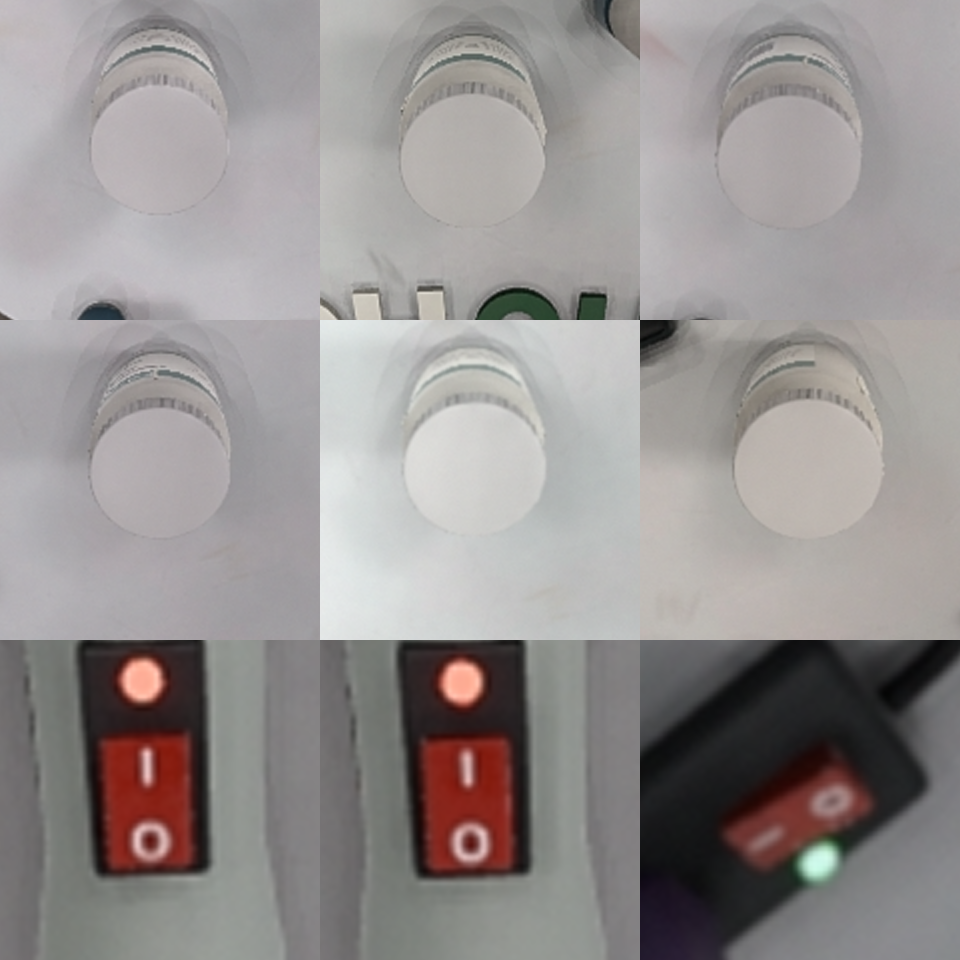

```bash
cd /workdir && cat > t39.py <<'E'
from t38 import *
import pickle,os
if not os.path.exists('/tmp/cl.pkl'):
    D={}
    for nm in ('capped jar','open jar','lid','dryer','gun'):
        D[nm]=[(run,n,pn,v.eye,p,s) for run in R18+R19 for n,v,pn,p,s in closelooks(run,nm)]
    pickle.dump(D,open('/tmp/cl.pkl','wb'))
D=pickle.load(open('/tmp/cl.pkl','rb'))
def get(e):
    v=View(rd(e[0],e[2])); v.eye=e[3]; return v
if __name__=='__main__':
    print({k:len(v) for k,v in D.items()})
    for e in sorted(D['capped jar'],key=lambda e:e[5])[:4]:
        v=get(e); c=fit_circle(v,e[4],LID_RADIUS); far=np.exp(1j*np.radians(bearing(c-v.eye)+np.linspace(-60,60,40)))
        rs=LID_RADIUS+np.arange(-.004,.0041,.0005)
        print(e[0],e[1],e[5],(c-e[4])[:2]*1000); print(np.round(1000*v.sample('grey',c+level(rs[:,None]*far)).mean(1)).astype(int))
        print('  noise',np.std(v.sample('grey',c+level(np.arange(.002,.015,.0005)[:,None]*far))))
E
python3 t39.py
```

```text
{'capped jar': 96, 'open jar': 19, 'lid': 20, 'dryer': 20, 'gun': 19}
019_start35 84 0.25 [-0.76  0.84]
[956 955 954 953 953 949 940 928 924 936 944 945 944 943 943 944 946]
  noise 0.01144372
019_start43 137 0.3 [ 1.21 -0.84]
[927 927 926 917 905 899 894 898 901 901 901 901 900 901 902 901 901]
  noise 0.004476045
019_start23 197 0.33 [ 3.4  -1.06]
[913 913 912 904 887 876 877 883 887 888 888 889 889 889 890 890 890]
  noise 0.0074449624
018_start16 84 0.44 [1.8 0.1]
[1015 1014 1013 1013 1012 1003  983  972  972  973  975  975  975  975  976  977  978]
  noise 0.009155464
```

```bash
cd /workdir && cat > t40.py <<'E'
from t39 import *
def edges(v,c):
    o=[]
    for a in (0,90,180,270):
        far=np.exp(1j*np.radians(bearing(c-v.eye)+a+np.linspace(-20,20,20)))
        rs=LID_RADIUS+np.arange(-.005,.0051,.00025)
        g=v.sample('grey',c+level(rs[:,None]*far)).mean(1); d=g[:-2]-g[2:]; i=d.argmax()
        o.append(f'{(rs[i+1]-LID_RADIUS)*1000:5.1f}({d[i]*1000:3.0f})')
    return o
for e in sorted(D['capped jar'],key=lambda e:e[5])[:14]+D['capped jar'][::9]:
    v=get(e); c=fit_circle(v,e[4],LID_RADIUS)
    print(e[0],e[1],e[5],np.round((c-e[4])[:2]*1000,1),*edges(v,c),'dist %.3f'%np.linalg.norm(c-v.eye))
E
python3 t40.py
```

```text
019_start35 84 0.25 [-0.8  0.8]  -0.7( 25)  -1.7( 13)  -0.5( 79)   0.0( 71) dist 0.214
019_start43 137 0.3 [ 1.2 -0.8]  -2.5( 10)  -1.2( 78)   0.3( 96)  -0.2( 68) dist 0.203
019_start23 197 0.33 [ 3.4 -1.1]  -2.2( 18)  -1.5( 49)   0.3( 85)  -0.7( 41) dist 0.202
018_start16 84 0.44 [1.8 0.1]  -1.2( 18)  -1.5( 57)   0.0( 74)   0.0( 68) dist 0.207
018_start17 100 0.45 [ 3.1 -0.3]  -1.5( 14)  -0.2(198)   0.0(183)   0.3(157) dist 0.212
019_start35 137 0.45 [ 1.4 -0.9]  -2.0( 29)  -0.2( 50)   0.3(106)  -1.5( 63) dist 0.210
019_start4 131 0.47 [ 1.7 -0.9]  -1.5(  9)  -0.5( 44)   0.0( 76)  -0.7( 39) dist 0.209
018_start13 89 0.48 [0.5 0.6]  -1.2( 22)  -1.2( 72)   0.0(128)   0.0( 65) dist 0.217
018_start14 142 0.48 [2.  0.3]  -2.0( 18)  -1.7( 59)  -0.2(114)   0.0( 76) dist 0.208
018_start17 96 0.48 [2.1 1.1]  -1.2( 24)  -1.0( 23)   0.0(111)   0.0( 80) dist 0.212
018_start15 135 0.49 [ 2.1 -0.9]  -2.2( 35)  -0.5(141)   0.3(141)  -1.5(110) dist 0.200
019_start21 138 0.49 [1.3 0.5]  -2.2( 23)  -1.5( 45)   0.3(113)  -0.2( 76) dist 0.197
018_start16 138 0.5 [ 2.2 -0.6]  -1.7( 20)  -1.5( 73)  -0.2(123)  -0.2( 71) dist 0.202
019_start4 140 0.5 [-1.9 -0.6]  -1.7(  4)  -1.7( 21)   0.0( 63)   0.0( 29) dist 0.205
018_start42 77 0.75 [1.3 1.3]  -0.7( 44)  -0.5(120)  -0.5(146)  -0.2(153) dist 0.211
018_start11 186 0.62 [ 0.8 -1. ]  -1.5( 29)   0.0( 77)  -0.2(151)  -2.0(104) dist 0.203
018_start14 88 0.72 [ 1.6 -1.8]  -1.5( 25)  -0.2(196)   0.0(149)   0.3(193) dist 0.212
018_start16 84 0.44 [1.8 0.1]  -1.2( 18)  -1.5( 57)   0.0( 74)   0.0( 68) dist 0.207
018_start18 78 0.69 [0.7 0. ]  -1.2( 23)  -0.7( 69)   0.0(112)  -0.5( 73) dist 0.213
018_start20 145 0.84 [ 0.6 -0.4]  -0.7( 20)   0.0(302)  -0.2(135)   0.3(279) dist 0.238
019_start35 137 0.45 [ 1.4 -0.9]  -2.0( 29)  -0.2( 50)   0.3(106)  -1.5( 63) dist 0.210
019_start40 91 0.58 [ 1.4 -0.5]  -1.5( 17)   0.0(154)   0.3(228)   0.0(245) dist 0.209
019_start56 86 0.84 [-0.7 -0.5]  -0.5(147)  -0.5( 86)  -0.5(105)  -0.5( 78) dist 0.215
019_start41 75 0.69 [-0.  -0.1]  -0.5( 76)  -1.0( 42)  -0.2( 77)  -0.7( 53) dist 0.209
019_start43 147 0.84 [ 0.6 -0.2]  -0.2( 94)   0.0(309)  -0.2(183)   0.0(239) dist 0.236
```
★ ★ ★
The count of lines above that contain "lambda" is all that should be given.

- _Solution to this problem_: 2